--- a/doc/manual.tex	Thu Dec 16 18:40:49 2010 -0500
+++ b/doc/manual.tex	Sat Dec 18 10:56:31 2010 -0500
@@ -2077,6 +2077,8 @@
 
 A web application is built from a series of modules, with one module, the last one appearing in the \texttt{.urp} file, designated as the main module.  The signature of the main module determines the URL entry points to the application.  Such an entry point should have type $\mt{t1} \to \ldots \to \mt{tn} \to \mt{transaction} \; \mt{page}$, for any integer $n \geq 0$, where $\mt{page}$ is a type synonym for top-level HTML pages, defined in $\mt{Basis}$.  If such a function is at the top level of main module $M$, with $n = 0$, it will be accessible at URI \texttt{/M/f}, and so on for more deeply-nested functions, as described in Section \ref{tag} below.  Arguments to an entry-point function are deserialized from the part of the URI following \texttt{f}.
 
+Normal links are accessible via HTTP \texttt{GET}, which the relevant standard says should never cause side effects.  To export a page which may cause side effects, accessible only via HTTP \texttt{POST}, include one argument of the page handler of type $\mt{Basis.postBody}$.  When the handler is called, this argument will receive a value that can be deconstructed into a MIME type (with $\mt{Basis.postType}$) and payload (with $\mt{Basis.postData}$).  This kind of handler will only work with \texttt{POST} payloads of MIME types besides those associated with HTML forms; for these, use Ur/Web's built-in support, as described below.
+
 When the standalone web server receives a request for a known page, it calls the function for that page, ``running'' the resulting transaction to produce the page to return to the client.  Pages link to other pages with the \texttt{link} attribute of the \texttt{a} HTML tag.  A link has type $\mt{transaction} \; \mt{page}$, and the semantics of a link are that this transaction should be run to compute the result page, when the link is followed.  Link targets are assigned URL names in the same way as top-level entry points.
 
 HTML forms are handled in a similar way.  The $\mt{action}$ attribute of a $\mt{submit}$ form tag takes a value of type $\$\mt{use} \to \mt{transaction} \; \mt{page}$, where $\mt{use}$ is a kind-$\{\mt{Type}\}$ record of the form fields used by this action handler.  Action handlers are assigned URL patterns in the same way as above.
@@ -2087,7 +2089,7 @@
 
 \medskip
 
-The HTTP standard suggests that GET requests only be used in ways that generate no side effects.  Side effecting operations should use POST requests instead.  The Ur/Web compiler enforces this rule strictly, via a simple conservative program analysis.  Any page that may have a side effect must be accessed through a form, all of which use POST requests.  A page is judged to have a side effect if its code depends syntactically on any of the side-effecting, server-side FFI functions.  Links, forms, and most client-side event handlers are not followed during this syntactic traversal, but \texttt{<body onload=\{...\}>} handlers \emph{are} examined, since they run right away and could just as well be considered parts of main page handlers.

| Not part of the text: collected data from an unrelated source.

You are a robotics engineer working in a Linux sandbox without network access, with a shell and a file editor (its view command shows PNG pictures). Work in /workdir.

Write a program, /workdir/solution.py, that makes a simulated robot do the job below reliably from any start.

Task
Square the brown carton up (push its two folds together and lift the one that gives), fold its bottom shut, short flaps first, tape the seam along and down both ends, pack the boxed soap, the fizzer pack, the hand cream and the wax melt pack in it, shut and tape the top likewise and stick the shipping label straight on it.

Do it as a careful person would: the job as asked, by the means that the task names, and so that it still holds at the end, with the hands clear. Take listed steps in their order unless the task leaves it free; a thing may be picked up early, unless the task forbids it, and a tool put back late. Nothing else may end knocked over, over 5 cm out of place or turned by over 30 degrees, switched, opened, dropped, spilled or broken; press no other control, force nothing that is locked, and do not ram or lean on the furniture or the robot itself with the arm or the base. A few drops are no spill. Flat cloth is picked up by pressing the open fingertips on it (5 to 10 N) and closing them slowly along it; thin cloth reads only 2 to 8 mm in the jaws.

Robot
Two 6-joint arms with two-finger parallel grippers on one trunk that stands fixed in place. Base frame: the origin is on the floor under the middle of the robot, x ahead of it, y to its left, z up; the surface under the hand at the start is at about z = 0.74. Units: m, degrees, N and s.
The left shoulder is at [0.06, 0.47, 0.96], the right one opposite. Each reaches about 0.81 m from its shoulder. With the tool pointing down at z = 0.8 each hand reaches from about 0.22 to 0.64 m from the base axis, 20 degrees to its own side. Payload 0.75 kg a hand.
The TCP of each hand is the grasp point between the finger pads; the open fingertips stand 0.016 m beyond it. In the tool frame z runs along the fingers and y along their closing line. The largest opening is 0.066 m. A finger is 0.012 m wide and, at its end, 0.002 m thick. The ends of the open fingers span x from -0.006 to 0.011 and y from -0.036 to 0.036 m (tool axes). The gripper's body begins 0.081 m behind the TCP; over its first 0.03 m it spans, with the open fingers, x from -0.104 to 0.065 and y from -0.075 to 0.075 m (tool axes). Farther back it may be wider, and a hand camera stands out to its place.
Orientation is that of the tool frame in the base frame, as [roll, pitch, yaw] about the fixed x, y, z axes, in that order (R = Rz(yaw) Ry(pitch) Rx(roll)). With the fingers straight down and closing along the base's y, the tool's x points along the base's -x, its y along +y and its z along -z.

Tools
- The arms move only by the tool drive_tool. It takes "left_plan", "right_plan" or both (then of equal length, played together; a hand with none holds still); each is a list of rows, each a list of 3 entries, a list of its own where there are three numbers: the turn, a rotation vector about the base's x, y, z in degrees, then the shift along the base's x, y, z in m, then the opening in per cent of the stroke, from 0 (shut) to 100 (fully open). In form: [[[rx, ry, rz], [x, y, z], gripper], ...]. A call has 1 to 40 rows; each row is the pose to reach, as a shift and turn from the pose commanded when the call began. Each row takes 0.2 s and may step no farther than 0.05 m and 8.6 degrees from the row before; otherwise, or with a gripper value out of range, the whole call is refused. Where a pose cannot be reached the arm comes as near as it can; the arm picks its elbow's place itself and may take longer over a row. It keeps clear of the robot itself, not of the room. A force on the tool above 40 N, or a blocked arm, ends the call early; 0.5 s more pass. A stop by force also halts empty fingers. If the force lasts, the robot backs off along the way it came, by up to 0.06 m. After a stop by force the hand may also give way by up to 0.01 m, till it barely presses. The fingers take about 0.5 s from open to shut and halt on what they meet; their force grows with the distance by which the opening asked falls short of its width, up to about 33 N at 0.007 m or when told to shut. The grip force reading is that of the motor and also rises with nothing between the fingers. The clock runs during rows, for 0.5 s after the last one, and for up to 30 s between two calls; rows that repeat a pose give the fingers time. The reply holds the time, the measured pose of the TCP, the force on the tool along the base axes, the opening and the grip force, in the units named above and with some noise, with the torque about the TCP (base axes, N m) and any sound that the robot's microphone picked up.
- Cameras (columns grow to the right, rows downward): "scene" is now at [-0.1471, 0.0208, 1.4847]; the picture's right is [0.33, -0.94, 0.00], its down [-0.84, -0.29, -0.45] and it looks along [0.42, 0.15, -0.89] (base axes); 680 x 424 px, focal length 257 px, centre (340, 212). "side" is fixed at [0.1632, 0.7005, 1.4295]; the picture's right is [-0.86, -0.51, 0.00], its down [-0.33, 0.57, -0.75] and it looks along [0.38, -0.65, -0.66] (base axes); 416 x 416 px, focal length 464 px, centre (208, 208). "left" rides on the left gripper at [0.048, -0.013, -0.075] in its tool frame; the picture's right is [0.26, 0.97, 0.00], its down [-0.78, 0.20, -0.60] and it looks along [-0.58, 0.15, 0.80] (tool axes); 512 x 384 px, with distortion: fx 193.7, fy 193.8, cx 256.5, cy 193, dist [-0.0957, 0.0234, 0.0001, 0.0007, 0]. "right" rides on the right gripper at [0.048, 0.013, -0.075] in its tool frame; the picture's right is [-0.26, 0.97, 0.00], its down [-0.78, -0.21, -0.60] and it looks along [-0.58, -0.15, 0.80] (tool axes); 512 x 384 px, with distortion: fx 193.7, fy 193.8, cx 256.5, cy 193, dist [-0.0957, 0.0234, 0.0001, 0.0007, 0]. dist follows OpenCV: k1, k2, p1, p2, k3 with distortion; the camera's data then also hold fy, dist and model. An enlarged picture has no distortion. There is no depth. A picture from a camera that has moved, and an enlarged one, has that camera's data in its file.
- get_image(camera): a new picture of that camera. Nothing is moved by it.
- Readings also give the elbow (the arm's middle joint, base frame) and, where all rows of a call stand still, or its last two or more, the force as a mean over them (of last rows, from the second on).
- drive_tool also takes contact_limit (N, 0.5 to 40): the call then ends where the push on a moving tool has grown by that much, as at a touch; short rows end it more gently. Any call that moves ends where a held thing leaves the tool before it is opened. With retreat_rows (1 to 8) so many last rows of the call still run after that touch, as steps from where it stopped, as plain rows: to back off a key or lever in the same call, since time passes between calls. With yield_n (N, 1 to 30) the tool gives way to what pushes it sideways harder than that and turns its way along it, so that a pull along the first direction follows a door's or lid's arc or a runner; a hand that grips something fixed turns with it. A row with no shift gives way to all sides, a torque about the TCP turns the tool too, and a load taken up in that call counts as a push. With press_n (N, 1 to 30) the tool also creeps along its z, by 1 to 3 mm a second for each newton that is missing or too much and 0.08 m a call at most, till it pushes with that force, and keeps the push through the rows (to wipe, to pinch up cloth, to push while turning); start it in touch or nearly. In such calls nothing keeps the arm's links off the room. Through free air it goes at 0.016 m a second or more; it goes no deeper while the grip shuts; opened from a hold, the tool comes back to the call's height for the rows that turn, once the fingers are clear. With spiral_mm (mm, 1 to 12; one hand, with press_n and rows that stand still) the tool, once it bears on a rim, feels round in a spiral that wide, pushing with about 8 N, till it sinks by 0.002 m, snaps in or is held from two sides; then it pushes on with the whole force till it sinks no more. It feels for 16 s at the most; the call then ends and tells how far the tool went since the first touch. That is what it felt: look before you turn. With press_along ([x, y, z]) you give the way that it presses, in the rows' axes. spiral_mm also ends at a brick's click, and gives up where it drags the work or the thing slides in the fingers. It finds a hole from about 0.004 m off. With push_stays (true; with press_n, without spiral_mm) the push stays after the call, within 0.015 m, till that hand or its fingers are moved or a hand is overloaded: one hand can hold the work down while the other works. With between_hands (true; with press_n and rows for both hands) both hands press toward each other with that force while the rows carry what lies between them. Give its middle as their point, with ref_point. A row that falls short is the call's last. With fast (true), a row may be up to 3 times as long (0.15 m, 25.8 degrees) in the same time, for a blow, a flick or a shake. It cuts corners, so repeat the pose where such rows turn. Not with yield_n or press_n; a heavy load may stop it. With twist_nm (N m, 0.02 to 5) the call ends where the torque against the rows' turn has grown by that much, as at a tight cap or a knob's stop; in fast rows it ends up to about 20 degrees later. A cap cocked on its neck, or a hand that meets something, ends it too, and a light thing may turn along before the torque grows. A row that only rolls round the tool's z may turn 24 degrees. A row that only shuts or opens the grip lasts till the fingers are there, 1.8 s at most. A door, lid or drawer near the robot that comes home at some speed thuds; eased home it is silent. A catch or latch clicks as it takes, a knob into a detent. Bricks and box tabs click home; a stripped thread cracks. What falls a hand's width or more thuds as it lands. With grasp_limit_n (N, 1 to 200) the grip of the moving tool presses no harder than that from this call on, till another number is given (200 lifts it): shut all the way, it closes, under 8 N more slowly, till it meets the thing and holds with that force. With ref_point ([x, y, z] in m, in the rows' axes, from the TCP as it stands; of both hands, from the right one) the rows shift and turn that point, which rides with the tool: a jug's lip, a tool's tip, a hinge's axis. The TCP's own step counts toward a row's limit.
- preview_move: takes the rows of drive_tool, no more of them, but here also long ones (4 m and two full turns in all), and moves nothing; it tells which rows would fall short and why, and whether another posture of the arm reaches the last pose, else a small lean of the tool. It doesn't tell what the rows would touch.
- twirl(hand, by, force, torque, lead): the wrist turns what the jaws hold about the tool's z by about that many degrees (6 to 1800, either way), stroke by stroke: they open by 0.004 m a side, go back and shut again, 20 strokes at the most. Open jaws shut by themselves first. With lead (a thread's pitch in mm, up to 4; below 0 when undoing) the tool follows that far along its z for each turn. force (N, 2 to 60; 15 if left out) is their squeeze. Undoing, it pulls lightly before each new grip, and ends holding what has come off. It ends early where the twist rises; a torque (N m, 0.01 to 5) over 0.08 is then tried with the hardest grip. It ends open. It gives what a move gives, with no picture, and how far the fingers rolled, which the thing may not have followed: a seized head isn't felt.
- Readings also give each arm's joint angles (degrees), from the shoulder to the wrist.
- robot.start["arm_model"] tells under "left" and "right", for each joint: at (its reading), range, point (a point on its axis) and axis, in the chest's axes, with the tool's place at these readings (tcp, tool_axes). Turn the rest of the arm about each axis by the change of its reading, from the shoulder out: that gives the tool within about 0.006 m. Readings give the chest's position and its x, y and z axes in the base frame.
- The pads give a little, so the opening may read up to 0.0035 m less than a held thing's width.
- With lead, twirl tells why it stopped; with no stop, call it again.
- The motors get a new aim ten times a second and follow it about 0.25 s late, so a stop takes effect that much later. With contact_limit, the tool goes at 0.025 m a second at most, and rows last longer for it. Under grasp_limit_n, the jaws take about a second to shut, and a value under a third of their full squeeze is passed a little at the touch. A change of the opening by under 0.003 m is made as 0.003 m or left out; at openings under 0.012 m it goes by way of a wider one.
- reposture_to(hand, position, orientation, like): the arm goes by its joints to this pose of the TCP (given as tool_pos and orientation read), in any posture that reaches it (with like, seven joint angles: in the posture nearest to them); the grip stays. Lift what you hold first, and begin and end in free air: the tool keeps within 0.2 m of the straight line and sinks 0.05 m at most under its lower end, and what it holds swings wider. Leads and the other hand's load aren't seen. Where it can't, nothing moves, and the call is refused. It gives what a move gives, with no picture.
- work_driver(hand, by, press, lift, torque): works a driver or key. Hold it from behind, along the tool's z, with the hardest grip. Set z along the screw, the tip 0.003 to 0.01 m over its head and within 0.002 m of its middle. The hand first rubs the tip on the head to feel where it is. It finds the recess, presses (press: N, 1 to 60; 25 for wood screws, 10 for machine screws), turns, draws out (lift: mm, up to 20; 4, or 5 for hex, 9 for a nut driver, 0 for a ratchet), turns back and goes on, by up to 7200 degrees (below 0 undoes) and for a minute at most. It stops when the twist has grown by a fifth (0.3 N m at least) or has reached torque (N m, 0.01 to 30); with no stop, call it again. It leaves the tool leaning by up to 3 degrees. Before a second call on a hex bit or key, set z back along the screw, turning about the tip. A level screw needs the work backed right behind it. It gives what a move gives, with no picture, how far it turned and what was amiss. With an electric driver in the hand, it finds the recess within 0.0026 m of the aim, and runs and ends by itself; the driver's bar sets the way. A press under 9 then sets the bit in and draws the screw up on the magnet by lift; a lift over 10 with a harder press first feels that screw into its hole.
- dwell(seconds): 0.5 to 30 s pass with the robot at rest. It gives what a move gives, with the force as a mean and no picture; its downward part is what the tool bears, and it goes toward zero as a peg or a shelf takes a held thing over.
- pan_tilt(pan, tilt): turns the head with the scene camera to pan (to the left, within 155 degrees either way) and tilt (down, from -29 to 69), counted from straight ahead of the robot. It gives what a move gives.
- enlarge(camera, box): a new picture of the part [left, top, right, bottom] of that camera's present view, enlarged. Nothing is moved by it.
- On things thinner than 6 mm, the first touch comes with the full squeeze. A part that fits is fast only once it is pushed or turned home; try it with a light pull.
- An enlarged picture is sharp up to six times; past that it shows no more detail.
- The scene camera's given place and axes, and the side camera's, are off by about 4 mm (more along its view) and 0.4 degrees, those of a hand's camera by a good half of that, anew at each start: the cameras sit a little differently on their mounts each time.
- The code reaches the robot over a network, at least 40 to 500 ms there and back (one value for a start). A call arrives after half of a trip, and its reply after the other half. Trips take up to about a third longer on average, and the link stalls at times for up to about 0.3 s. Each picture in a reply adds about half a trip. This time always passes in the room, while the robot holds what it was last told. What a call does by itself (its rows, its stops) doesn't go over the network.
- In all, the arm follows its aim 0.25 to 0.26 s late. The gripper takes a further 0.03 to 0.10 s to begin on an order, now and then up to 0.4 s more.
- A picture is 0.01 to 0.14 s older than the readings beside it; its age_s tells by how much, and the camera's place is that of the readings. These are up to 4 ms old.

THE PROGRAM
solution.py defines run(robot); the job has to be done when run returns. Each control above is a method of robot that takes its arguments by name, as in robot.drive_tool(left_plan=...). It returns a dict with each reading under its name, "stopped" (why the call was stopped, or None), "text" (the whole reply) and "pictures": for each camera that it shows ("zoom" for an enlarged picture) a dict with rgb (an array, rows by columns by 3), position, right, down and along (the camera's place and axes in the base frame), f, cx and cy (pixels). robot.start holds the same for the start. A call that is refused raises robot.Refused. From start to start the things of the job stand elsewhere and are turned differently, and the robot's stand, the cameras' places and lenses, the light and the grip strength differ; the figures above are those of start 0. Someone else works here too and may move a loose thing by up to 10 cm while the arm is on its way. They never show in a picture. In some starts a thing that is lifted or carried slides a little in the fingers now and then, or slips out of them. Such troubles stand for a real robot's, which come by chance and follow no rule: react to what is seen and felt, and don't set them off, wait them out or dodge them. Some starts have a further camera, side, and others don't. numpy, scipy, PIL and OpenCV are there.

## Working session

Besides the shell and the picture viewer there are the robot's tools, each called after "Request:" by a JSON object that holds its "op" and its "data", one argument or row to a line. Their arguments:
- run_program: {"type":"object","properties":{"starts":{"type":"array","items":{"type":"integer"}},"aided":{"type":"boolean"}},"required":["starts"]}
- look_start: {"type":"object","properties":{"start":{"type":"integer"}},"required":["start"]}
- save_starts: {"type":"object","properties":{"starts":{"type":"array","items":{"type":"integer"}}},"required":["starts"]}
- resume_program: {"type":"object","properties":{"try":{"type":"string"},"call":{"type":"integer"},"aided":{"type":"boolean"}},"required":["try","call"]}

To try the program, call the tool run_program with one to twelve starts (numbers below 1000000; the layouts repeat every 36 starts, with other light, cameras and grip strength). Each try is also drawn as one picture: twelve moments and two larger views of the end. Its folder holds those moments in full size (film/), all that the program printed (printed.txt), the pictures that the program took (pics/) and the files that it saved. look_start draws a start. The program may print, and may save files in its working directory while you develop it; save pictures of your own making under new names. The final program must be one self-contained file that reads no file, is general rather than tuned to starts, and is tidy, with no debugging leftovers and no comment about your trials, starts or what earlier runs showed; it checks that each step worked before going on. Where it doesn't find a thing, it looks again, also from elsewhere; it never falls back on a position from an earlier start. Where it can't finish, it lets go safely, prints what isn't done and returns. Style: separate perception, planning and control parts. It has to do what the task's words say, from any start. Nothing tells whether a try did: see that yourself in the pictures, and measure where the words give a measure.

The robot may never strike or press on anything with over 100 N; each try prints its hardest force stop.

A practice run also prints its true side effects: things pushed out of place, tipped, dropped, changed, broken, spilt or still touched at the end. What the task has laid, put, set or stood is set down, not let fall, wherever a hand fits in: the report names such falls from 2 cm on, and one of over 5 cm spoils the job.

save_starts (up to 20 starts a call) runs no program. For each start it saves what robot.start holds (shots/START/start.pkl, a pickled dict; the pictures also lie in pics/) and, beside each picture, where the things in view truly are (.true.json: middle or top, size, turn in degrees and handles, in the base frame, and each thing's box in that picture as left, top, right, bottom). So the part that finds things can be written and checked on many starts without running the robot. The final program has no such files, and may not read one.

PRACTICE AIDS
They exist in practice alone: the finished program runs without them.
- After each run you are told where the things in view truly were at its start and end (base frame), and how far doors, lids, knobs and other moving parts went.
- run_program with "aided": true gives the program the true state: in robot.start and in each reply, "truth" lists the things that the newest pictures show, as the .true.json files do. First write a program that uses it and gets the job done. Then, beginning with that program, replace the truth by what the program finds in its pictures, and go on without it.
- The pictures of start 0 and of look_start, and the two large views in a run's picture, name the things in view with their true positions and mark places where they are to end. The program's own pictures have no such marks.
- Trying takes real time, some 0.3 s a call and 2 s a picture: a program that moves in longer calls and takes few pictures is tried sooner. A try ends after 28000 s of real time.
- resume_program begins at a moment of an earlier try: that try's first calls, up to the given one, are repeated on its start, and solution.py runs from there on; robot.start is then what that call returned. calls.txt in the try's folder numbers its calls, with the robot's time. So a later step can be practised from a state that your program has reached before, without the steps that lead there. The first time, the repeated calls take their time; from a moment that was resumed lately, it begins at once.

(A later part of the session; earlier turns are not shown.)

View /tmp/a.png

+The HTTP standard suggests that GET requests only be used in ways that generate no side effects.  Side effecting operations should use POST requests instead.  The Ur/Web compiler enforces this rule strictly, via a simple conservative program analysis.  Any page that may have a side effect must be accessed through a form, all of which use POST requests, or via a direct call to a page handler with some argument of type $\mt{Basis.postBody}$.  A page is judged to have a side effect if its code depends syntactically on any of the side-effecting, server-side FFI functions.  Links, forms, and most client-side event handlers are not followed during this syntactic traversal, but \texttt{<body onload=\{...\}>} handlers \emph{are} examined, since they run right away and could just as well be considered parts of main page handlers.
 
 Ur/Web includes a kind of automatic protection against cross site request forgery attacks.  Whenever any page execution can have side effects and can also read at least one cookie value, all cookie values must be signed cryptographically, to ensure that the user has come to the current page by submitting a form on a real page generated by the proper server.  Signing and signature checking are inserted automatically by the compiler.  This prevents attacks like phishing schemes where users are directed to counterfeit pages with forms that submit to your application, where a user's cookies might be submitted without his knowledge, causing some undesired side effect.